I’m using macOS Mojave (10.14.6), miniconda, and FEniCS 2018 with Python. I have a function u: \mathbb{R}^d \rightarrow \mathbb{R}, d = 1, 2. What I want to compute now is the norm / length of its gradient, so | \nabla u| = \sqrt{\nabla u \cdot \nabla u}. Looking only at the dot product, then this should be nonnegative. But if I take u as this function
then |\nabla u| and \nabla u \cdot \nabla u should have (possibly hughe) jumps at x = 0.3 and 0.7. Instead I get something like this (on a mesh with 49 grid points)
Could it be that I have done something wrong with dot and grad here? I get similar results when doing this with a function \mathbb{R}^2 \rightarrow \mathbb{R}.
from fenics import *
# constructing mesh on (0, 1)
N = 49;
mesh = UnitIntervalMesh(N); V = FunctionSpace(mesh, 'P', 1)
# (step)-function of interest
u = interpolate(Expression('x[0] >= 0.3 && x[0] <= 0.7 ? 2 : 1', degree = 2), V)
plot(u, title = 'u')
# plot dot product of grad(u) with itselfe
plot(project(dot(grad(u), grad(u))), title = 'dot(grad(u), grad(u))')
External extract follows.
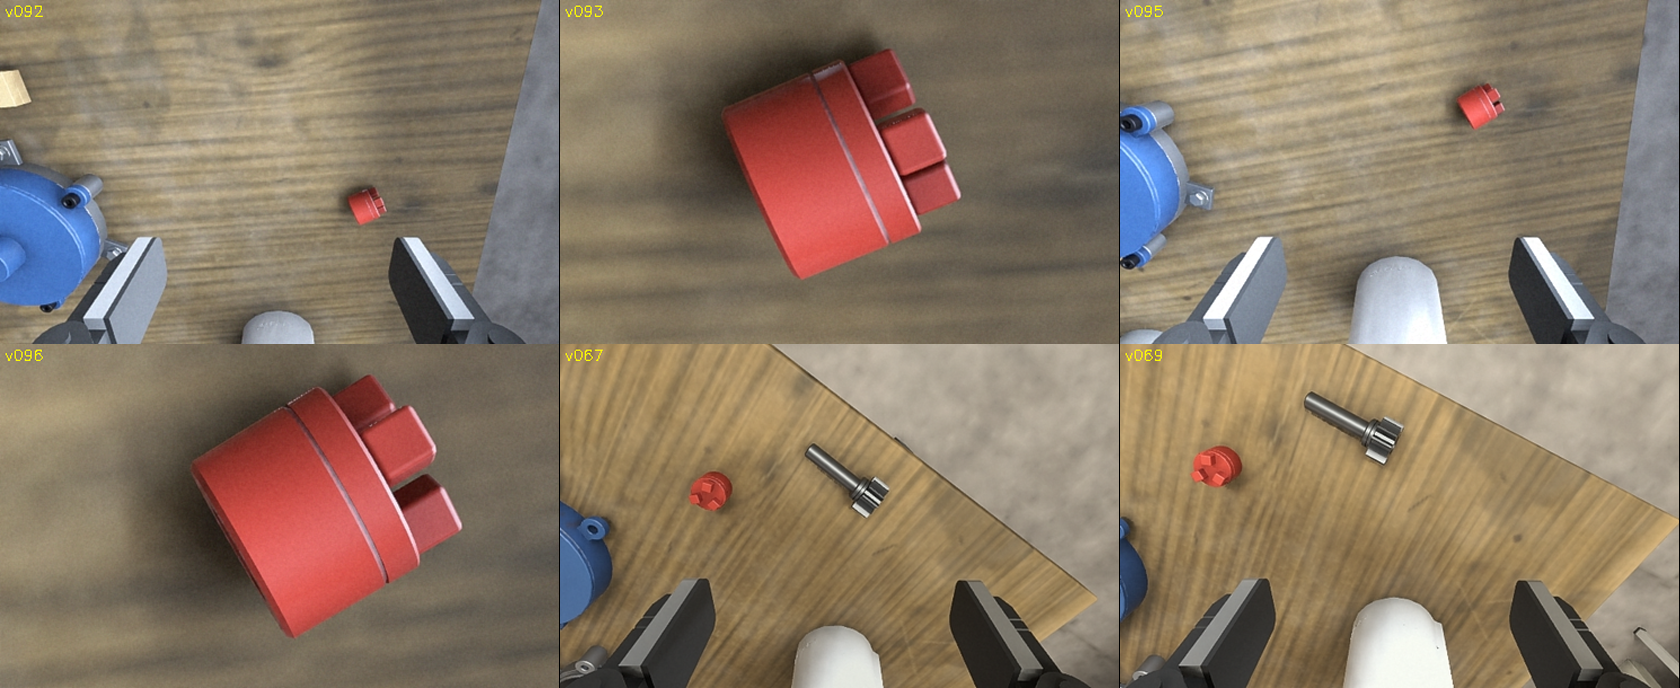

What is being plotted here is not \vert\nabla u\vert itself, but an L^2 projection of it onto a linear C^0 finite element space. L^2 projection to linears does not preserve sign, and the result will have oscillations when projecting discontinuous functions. Some options to get monotone plots are projecting to a DG space or using lumped-mass projection to linears. See, e.g., the following modification of your MWE:
from fenics import *
# constructing mesh on (0, 1)
N = 49
mesh = UnitIntervalMesh(N); V = FunctionSpace(mesh, 'P', 1)
# (step)-function of interest
u = interpolate(Expression('x[0] >= 0.3 && x[0] <= 0.7 ? 2 : 1', degree = 2), V)
# Function to project and plot:
f = sqrt(dot(grad(u),grad(u)))
# Option 0: Consistent-mass projection to a continous space is oscillatory when
# projecting discontinuous functions.
plot(project(f))
# Option 1: Project to a DG0 space (i.e., elementwise averaging).
plot(project(f,FunctionSpace(mesh,"DG",0)))
# Option2: Lumped-mass projection to CG1, which remains monotone.
def lumpedProject(f):
v = TestFunction(V)
lhs = assemble(inner(Constant(1.0),v)*dx)
rhs = assemble(inner(f,v)*dx)
u = Function(V)
as_backend_type(u.vector())\
.vec().pointwiseDivide(as_backend_type(rhs).vec(),
as_backend_type(lhs).vec())
return u
plot(lumpedProject(f))
from matplotlib import pyplot as plt
plt.autoscale()
plt.show()
Awesome, thank you! Just one quick question. Is your lumpedProject equivalent to
def lumpedProject(f):
v = TestFunction(V)
lhs = assemble(inner(Constant(1.0),v)*dx)
rhs = assemble(inner(f,v)*dx)
u = Function(V)
u.vector()[:] = rhs[:]/lhs[:]
return u
I am not familiar with the as_beckend_type but I figured out what you did and tried to implement it “my way”. It gives the same output for this example, so I do not know if this is valid for those but will fail for other.
I’ve never tried to do that before, but it looks like that syntax performs the desired element-wise division. I just default to thinking in terms of PETSc operations, because I learned PETSc before I started using FEniCS.
About as_backend_type: In the current stable version of FEniCS, there are abstractions for linear algebra that are designed to interface with different “backend” libraries, but, in practice, everyone uses the default PETSc backend; according to the development roadmap, future versions of FEniCS will support PETSc exclusively.